TSH Resources (TSH) joined us in hitting the road in
Singapore recently to meet 9 institutional funds. FFB production growth was
spectacular last year, surging by more than 40% y-o-y, with its young
Indonesian estates being the key growth driver.
Management is looking to quicken the pace of new planting over the next few
years and also shed light on why the
company is further expanding in Kalimantan.
TSH continues to have one of the best tree age profiles, with 75.0% of its
trees below peak. Maintain BUY, with FV of RM2.65.
Planted area reaches
30,521 ha. TSH planted on 2,584 ha in 2011, which was slower than the aggressive 3.1k to 5.2k ha it covered
annually between 2006 and
2009. Planting has been slow over the past two years as the company endeavoured to keep its net gearing
(calculated based on total equity
instead of shareholders’ equity) below the
0.8x needed to maintain its AA- credit rating from
MARC. A drop to an A rating would see the company’s borrowing cost rise
by as much as 1 ppt from the current 4+%. With this ratio now having trended
lower to 0.71x, the company is looking to plant 4k ha of palms and 1k ha of
rubber annually, which translate
into a 10%-13% growth in oil
palm planted areas over the next 3 years. The company will continue to enlarge
its 94,003 ha landbank in Indonesia, of which
only 27.8% is planted, before
good Kalimantan land becomes scarce and expensive.
Age profile primed
for growth spurt. With over 21.8k ha planted since 2006, 75.0% of TSH’s
trees are below peak production age, making it the 5th most
favourable tree age profile within our
18-stock plantation universe. Of
the total area planted,
47.5% has immature trees
- the highest within our Malaysian plantation coverage. Indonesia represented
only 42.2% of the company’s planted area at the turn of the millennium but this has risen to 85.5%. The archipelago nation
was the driver last year, with FFB production surging 59.4% compared to
an overall FFB production growth of 43.2%.

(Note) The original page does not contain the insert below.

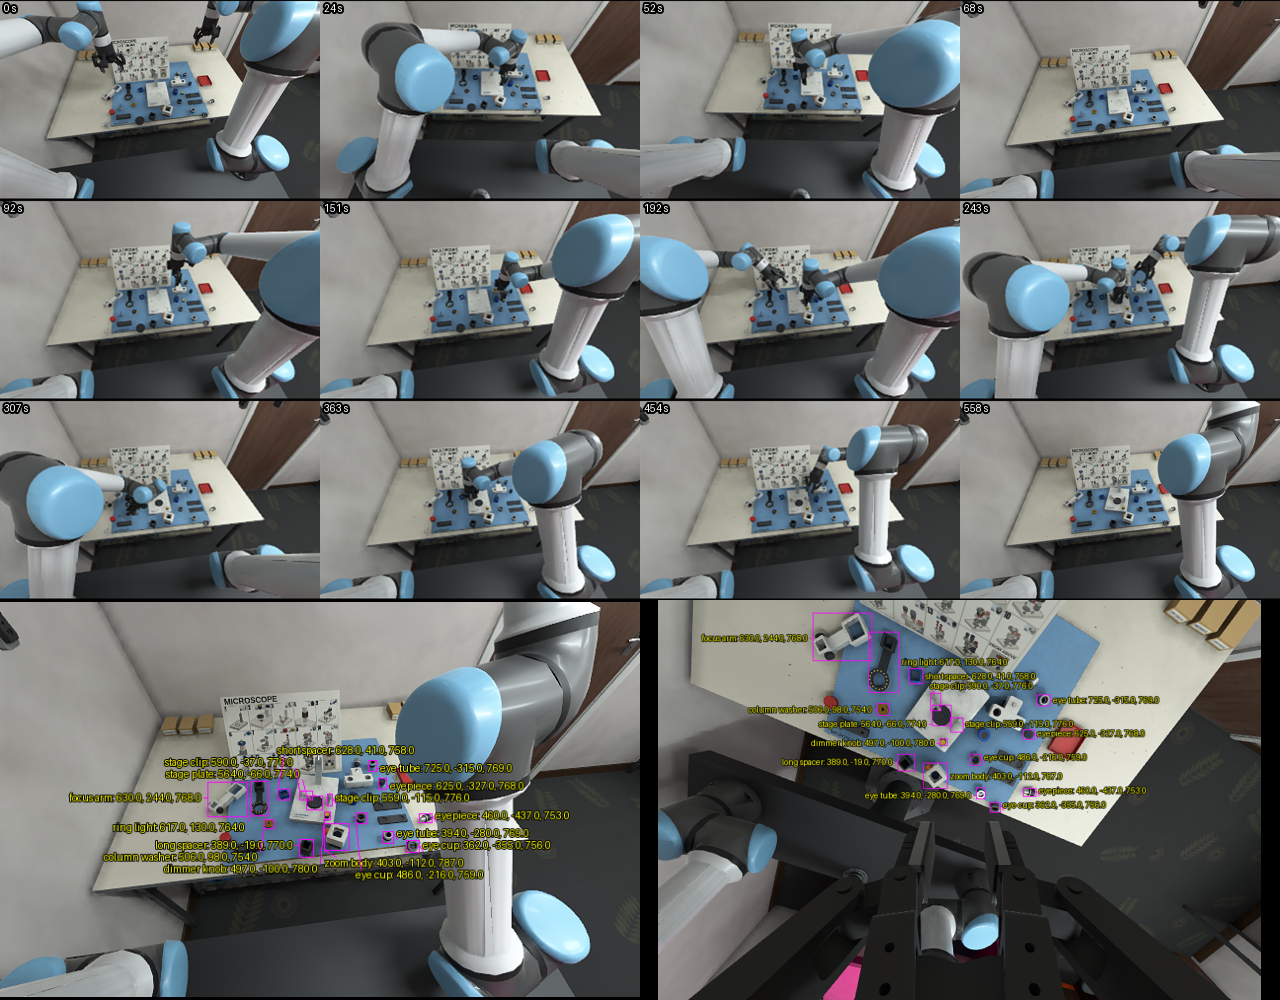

Becoming less Malaysian. Indonesia will continue to be
TSH’s key growth engine given its young
tree profile (87.7% of trees below peak) while Sabah should see declining
production (0.5% of trees below peak). Management forecasts the firm’s FFB production
will grow by 21.4% in 2012 while we expect a weaker but still commendable growth
of 18.2%. We gather from management that as the heavy rainfall during the first
two months of the year had affected harvesting, 1Q production should thus be
relatively weak, although it may bounce back in 2Q.